Le programme trinational Hélios I qui associe la France, l’Italie et l’Espagne porte sur la réalisation de deux satellites d’observation optique dont le contrôle s’effectue à partir d’un centre principal sur la base de Francazal Toulouse, et d’installations au sol qui comprennent, dans chaque pays partenaire, une station de réception (Colmar, Iles Canaries et Lecce) et un centre de traitement des images (Creil, Torrejon et près de Rome).
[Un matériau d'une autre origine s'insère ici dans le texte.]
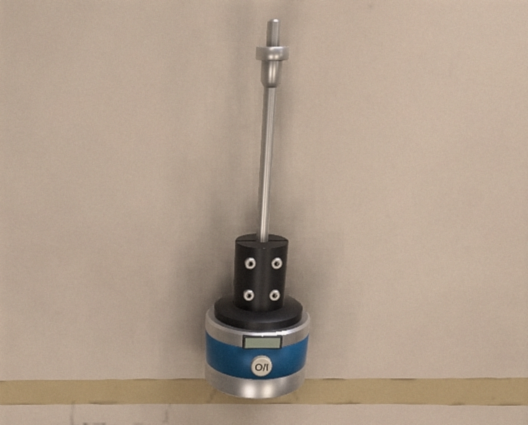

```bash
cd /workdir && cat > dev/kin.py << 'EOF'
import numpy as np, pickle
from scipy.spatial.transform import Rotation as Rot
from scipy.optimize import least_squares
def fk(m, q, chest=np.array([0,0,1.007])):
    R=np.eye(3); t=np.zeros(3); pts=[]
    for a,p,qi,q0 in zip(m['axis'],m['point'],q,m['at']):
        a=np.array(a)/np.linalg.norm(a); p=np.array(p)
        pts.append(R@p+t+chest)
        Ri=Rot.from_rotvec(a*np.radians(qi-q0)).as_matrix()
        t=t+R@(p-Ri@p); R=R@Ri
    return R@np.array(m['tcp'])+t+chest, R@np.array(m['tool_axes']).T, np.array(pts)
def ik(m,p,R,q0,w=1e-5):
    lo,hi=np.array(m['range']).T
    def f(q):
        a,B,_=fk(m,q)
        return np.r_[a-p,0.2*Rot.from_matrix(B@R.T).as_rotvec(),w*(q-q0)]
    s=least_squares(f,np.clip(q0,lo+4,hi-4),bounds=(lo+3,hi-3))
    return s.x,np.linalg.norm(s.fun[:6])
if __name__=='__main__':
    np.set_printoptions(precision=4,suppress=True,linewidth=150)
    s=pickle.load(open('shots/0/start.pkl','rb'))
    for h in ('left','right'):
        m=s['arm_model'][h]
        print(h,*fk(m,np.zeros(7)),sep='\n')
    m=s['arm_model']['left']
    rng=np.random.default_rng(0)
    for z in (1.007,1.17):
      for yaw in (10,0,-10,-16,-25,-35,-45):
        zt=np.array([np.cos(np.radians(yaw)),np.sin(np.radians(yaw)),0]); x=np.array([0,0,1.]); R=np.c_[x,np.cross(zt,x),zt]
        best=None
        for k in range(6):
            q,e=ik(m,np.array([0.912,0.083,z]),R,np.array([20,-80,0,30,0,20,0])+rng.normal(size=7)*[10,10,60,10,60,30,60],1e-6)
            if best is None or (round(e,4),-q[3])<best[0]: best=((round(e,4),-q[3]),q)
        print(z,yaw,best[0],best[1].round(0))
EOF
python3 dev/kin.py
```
Le satellite Hélios 1A a été mis en orbite le 7 juillet 1995 par une fusée Ariane 40 et le système est entré en phase opérationnelle depuis le 11 octobre 1995. Le deuxième satellite, Hélios 1B, dont la réalisation a débuté en janvier 1994, a été mis en condition de stockage et sera placé en orbite au cours du dernier trimestre de 1999 pour assurer le relais avec le satellite Hélios 1A dont la durée de vie a été fixée de manière contractuelle à cinq ans. Même si les négociations n’ont pas encore été ouvertes avec Arianespace, les trois partenaires du programme se sont mis d’accord sur le tir du satellite.

Depuis deux ans, le programme Hélios a confirmé son aptitude au renseignement documentaire et à l’information politique. Les images reçues sont d’une excellente qualité et, après traitement, donnent entière satisfaction aux différents services de renseignement. Il est à noter qu’en février dernier, le Président de la République a pu maintenir une position nationale ferme face aux propositions américaines dans la crise irakienne grâce à la capacité autonome d’observation de la France.

Le partage entre les trois pays des temps d’utilisation en fonction des financements initiaux est globalement satisfaisant malgré sa complexité. Il est respecté de manière statistique sur le long terme depuis trois ans. Il ne paraît pas devoir poser de problème majeur en cas de crise. Des protocoles ont permis d’étendre la coopération à la phase d’exploitation du programme et au maintien en condition opérationnelle.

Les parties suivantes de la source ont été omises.